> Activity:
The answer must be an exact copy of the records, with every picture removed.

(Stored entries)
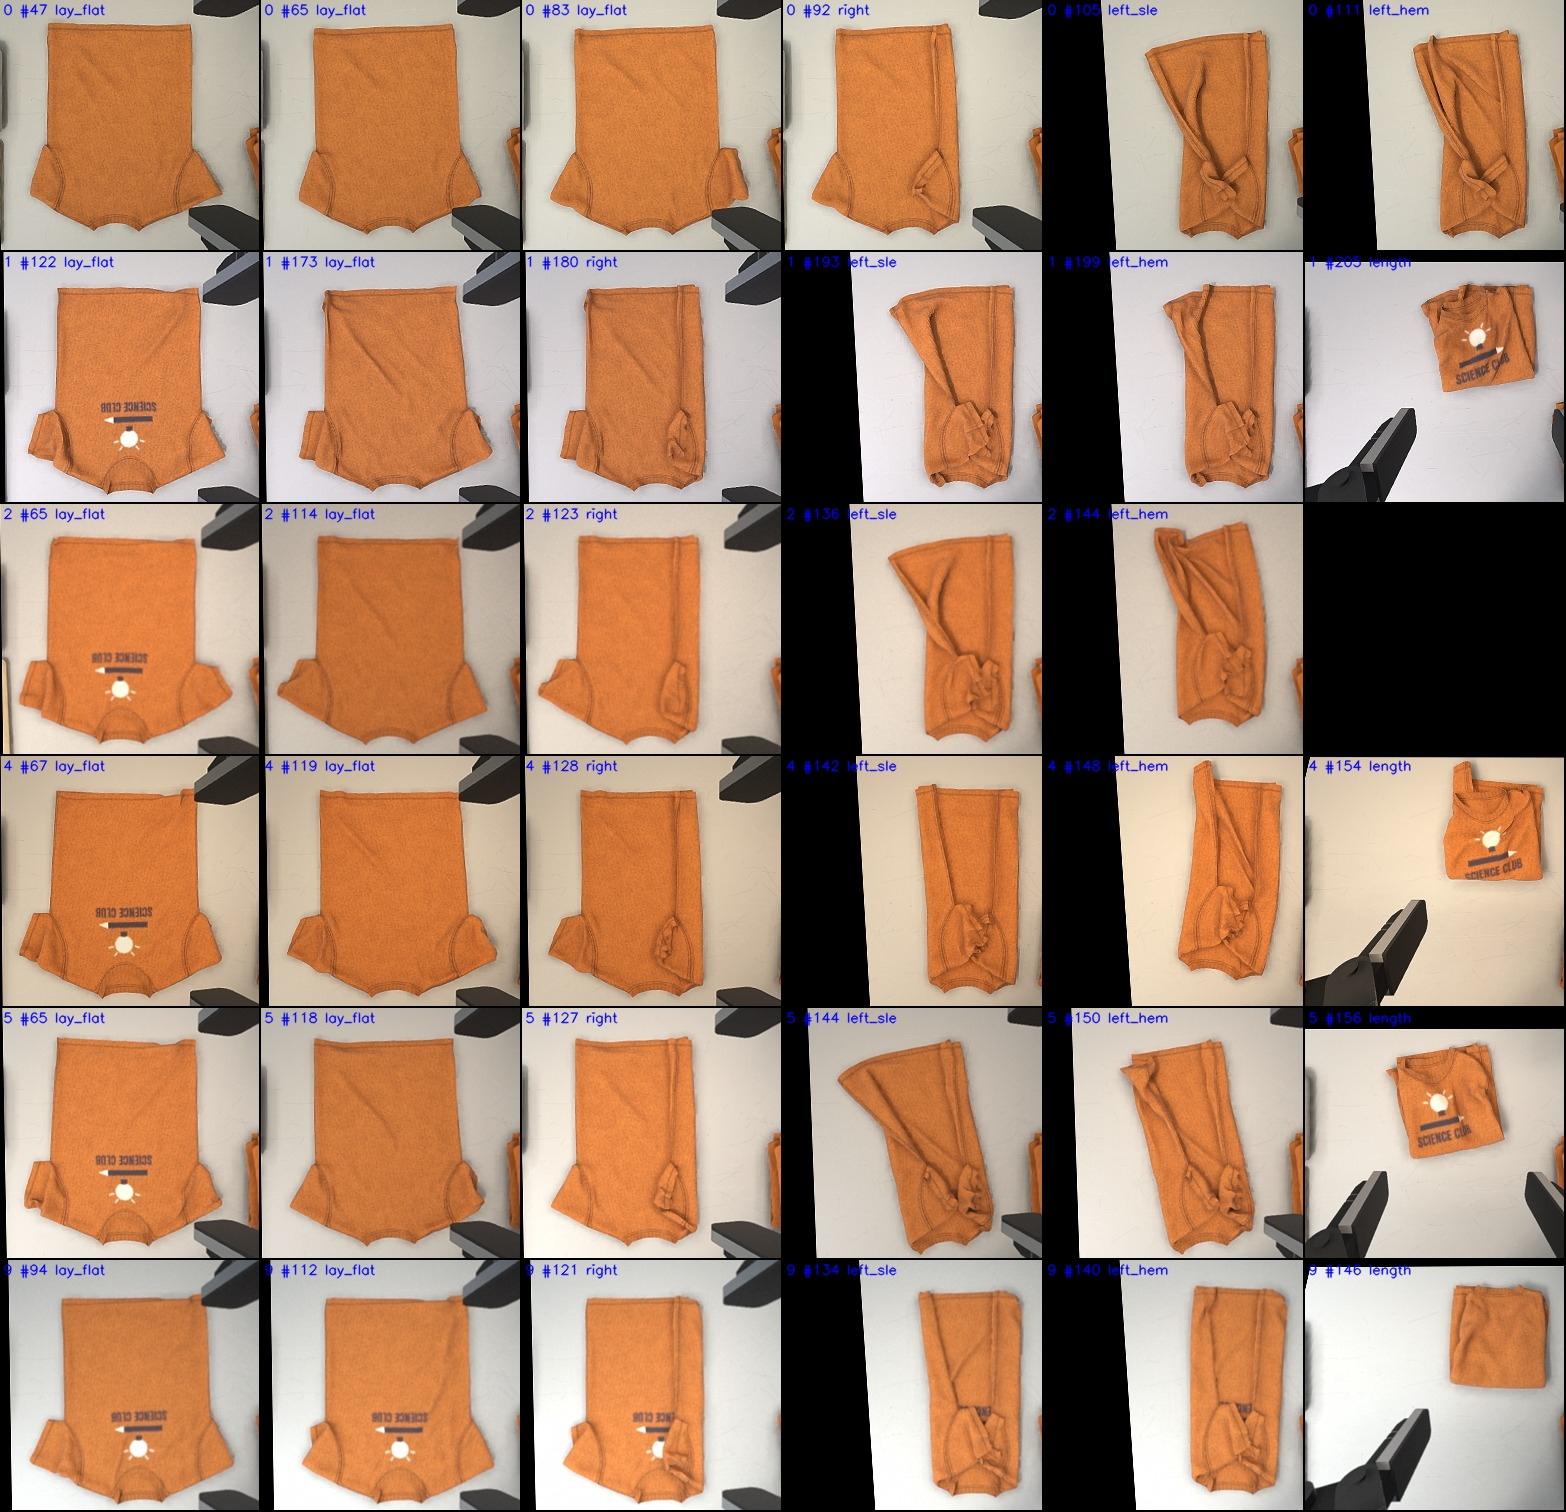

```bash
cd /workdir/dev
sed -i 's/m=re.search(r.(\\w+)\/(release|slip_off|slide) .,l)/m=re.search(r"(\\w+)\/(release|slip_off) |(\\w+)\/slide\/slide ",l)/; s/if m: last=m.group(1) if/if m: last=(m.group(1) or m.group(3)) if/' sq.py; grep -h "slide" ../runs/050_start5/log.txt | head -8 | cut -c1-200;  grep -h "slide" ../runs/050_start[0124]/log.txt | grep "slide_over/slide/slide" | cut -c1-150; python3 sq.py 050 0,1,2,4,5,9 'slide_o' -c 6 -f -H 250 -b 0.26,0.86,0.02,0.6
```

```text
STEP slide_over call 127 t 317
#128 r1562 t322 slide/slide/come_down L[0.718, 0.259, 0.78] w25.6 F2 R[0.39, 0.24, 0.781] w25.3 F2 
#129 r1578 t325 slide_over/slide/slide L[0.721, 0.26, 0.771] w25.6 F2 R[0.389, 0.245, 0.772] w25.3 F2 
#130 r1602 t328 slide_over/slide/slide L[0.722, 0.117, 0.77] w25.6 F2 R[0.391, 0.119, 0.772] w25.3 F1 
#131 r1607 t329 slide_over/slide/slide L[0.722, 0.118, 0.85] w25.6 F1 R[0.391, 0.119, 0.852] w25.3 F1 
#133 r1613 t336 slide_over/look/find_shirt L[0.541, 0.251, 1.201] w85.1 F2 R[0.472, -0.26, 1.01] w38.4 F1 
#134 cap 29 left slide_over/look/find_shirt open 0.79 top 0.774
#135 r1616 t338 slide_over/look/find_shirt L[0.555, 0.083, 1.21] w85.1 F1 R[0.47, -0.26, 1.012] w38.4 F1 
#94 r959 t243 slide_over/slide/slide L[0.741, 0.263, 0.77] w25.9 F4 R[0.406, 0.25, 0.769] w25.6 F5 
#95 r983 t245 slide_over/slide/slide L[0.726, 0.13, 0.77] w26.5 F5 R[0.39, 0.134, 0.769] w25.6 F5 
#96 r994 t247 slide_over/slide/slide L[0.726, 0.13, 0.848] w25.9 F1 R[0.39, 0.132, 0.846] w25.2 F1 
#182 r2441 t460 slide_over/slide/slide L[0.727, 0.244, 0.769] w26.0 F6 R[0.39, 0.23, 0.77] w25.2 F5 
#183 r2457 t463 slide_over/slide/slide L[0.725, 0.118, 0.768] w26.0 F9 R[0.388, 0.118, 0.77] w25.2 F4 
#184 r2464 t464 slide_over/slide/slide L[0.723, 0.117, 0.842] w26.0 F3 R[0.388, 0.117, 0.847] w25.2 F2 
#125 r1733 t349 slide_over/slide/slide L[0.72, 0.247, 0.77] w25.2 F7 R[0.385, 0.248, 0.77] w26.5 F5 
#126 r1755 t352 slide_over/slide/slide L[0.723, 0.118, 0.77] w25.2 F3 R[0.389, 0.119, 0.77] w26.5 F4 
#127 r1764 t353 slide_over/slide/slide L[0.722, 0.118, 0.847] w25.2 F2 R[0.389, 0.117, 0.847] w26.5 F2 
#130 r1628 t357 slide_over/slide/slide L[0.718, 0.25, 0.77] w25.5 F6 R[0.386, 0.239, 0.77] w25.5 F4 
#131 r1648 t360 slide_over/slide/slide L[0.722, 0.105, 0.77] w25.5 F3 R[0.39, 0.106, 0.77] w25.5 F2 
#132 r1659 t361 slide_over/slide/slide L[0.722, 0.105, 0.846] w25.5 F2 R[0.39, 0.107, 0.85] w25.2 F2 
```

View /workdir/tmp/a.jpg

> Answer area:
```bash
cd /workdir/dev
sed -i 's/m=re.search(r.(\\w+)\/(release|slip_off|slide) .,l)/m=re.search(r"(\\w+)\/(release|slip_off) |(\\w+)\/slide\/slide ",l)/; s/if m: last=m.group(1) if/if m: last=(m.group(1) or m.group(3)) if/' sq.py; grep -h "slide" ../runs/050_start5/log.txt | head -8 | cut -c1-200;  grep -h "slide" ../runs/050_start[0124]/log.txt | grep "slide_over/slide/slide" | cut -c1-150; python3 sq.py 050 0,1,2,4,5,9 'slide_o' -c 6 -f -H 250 -b 0.26,0.86,0.02,0.6
```

```text
STEP slide_over call 127 t 317
#128 r1562 t322 slide/slide/come_down L[0.718, 0.259, 0.78] w25.6 F2 R[0.39, 0.24, 0.781] w25.3 F2 
#129 r1578 t325 slide_over/slide/slide L[0.721, 0.26, 0.771] w25.6 F2 R[0.389, 0.245, 0.772] w25.3 F2 
#130 r1602 t328 slide_over/slide/slide L[0.722, 0.117, 0.77] w25.6 F2 R[0.391, 0.119, 0.772] w25.3 F1 
#131 r1607 t329 slide_over/slide/slide L[0.722, 0.118, 0.85] w25.6 F1 R[0.391, 0.119, 0.852] w25.3 F1 
#133 r1613 t336 slide_over/look/find_shirt L[0.541, 0.251, 1.201] w85.1 F2 R[0.472, -0.26, 1.01] w38.4 F1 
#134 cap 29 left slide_over/look/find_shirt open 0.79 top 0.774
#135 r1616 t338 slide_over/look/find_shirt L[0.555, 0.083, 1.21] w85.1 F1 R[0.47, -0.26, 1.012] w38.4 F1 
#94 r959 t243 slide_over/slide/slide L[0.741, 0.263, 0.77] w25.9 F4 R[0.406, 0.25, 0.769] w25.6 F5 
#95 r983 t245 slide_over/slide/slide L[0.726, 0.13, 0.77] w26.5 F5 R[0.39, 0.134, 0.769] w25.6 F5 
#96 r994 t247 slide_over/slide/slide L[0.726, 0.13, 0.848] w25.9 F1 R[0.39, 0.132, 0.846] w25.2 F1 
#182 r2441 t460 slide_over/slide/slide L[0.727, 0.244, 0.769] w26.0 F6 R[0.39, 0.23, 0.77] w25.2 F5 
#183 r2457 t463 slide_over/slide/slide L[0.725, 0.118, 0.768] w26.0 F9 R[0.388, 0.118, 0.77] w25.2 F4 
#184 r2464 t464 slide_over/slide/slide L[0.723, 0.117, 0.842] w26.0 F3 R[0.388, 0.117, 0.847] w25.2 F2 
#125 r1733 t349 slide_over/slide/slide L[0.72, 0.247, 0.77] w25.2 F7 R[0.385, 0.248, 0.77] w26.5 F5 
#126 r1755 t352 slide_over/slide/slide L[0.723, 0.118, 0.77] w25.2 F3 R[0.389, 0.119, 0.77] w26.5 F4 
#127 r1764 t353 slide_over/slide/slide L[0.722, 0.118, 0.847] w25.2 F2 R[0.389, 0.117, 0.847] w26.5 F2 
#130 r1628 t357 slide_over/slide/slide L[0.718, 0.25, 0.77] w25.5 F6 R[0.386, 0.239, 0.77] w25.5 F4 
#131 r1648 t360 slide_over/slide/slide L[0.722, 0.105, 0.77] w25.5 F3 R[0.39, 0.106, 0.77] w25.5 F2 
#132 r1659 t361 slide_over/slide/slide L[0.722, 0.105, 0.846] w25.5 F2 R[0.39, 0.107, 0.85] w25.2 F2 
```

View /workdir/tmp/a.jpg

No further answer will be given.